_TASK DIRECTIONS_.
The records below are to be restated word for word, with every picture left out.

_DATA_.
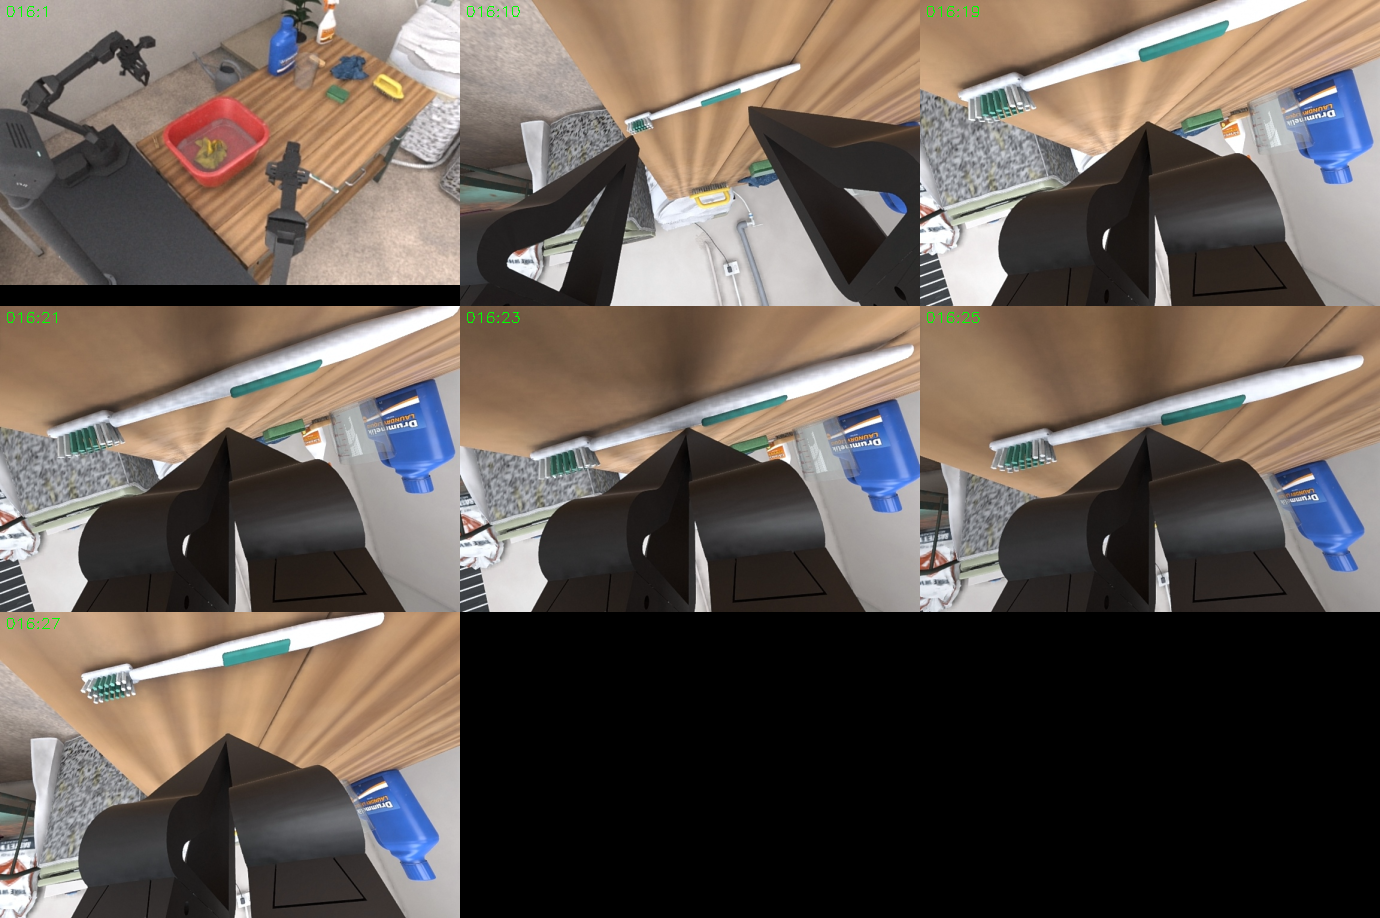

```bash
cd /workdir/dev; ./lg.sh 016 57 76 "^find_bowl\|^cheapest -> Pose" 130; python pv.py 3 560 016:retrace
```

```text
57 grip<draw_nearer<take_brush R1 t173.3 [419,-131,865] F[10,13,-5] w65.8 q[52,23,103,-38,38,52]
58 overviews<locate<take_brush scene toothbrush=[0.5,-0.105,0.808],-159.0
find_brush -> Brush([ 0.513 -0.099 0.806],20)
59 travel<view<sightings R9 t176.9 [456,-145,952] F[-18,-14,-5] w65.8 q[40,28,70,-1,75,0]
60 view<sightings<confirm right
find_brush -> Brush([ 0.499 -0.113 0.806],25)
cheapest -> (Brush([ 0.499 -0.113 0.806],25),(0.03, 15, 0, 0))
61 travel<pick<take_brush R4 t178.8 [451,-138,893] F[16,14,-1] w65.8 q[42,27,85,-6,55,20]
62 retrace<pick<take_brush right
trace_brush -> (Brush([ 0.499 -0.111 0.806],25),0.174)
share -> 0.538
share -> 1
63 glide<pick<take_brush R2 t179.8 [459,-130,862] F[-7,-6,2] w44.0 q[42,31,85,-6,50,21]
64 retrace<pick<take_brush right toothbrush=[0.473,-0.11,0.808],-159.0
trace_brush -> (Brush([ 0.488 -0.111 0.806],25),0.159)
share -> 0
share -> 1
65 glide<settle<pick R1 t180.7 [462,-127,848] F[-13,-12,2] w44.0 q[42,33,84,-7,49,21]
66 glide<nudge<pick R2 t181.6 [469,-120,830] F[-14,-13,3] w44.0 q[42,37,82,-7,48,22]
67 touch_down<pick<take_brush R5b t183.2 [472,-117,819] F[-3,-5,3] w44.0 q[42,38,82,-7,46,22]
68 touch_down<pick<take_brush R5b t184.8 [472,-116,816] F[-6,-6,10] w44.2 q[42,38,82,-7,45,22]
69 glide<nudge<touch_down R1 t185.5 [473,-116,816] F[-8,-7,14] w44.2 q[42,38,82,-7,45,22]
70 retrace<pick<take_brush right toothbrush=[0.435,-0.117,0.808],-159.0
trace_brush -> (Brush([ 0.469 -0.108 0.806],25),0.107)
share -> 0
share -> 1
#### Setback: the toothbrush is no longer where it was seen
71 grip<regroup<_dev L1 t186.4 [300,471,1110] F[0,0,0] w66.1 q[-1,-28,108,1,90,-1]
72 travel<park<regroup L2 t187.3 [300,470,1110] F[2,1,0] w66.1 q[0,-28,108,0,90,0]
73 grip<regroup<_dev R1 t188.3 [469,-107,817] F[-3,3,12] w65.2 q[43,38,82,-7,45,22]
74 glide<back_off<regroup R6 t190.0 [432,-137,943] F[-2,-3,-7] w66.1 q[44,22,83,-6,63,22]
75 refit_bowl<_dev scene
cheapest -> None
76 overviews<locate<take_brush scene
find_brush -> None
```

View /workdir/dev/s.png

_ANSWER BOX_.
```bash
cd /workdir/dev; ./lg.sh 016 57 76 "^find_bowl\|^cheapest -> Pose" 130; python pv.py 3 560 016:retrace
```

```text
57 grip<draw_nearer<take_brush R1 t173.3 [419,-131,865] F[10,13,-5] w65.8 q[52,23,103,-38,38,52]
58 overviews<locate<take_brush scene toothbrush=[0.5,-0.105,0.808],-159.0
find_brush -> Brush([ 0.513 -0.099 0.806],20)
59 travel<view<sightings R9 t176.9 [456,-145,952] F[-18,-14,-5] w65.8 q[40,28,70,-1,75,0]
60 view<sightings<confirm right
find_brush -> Brush([ 0.499 -0.113 0.806],25)
cheapest -> (Brush([ 0.499 -0.113 0.806],25),(0.03, 15, 0, 0))
61 travel<pick<take_brush R4 t178.8 [451,-138,893] F[16,14,-1] w65.8 q[42,27,85,-6,55,20]
62 retrace<pick<take_brush right
trace_brush -> (Brush([ 0.499 -0.111 0.806],25),0.174)
share -> 0.538
share -> 1
63 glide<pick<take_brush R2 t179.8 [459,-130,862] F[-7,-6,2] w44.0 q[42,31,85,-6,50,21]
64 retrace<pick<take_brush right toothbrush=[0.473,-0.11,0.808],-159.0
trace_brush -> (Brush([ 0.488 -0.111 0.806],25),0.159)
share -> 0
share -> 1
65 glide<settle<pick R1 t180.7 [462,-127,848] F[-13,-12,2] w44.0 q[42,33,84,-7,49,21]
66 glide<nudge<pick R2 t181.6 [469,-120,830] F[-14,-13,3] w44.0 q[42,37,82,-7,48,22]
67 touch_down<pick<take_brush R5b t183.2 [472,-117,819] F[-3,-5,3] w44.0 q[42,38,82,-7,46,22]
68 touch_down<pick<take_brush R5b t184.8 [472,-116,816] F[-6,-6,10] w44.2 q[42,38,82,-7,45,22]
69 glide<nudge<touch_down R1 t185.5 [473,-116,816] F[-8,-7,14] w44.2 q[42,38,82,-7,45,22]
70 retrace<pick<take_brush right toothbrush=[0.435,-0.117,0.808],-159.0
trace_brush -> (Brush([ 0.469 -0.108 0.806],25),0.107)
share -> 0
share -> 1
#### Setback: the toothbrush is no longer where it was seen
71 grip<regroup<_dev L1 t186.4 [300,471,1110] F[0,0,0] w66.1 q[-1,-28,108,1,90,-1]
72 travel<park<regroup L2 t187.3 [300,470,1110] F[2,1,0] w66.1 q[0,-28,108,0,90,0]
73 grip<regroup<_dev R1 t188.3 [469,-107,817] F[-3,3,12] w65.2 q[43,38,82,-7,45,22]
74 glide<back_off<regroup R6 t190.0 [432,-137,943] F[-2,-3,-7] w66.1 q[44,22,83,-6,63,22]
75 refit_bowl<_dev scene
cheapest -> None
76 overviews<locate<take_brush scene
find_brush -> None
```

View /workdir/dev/s.png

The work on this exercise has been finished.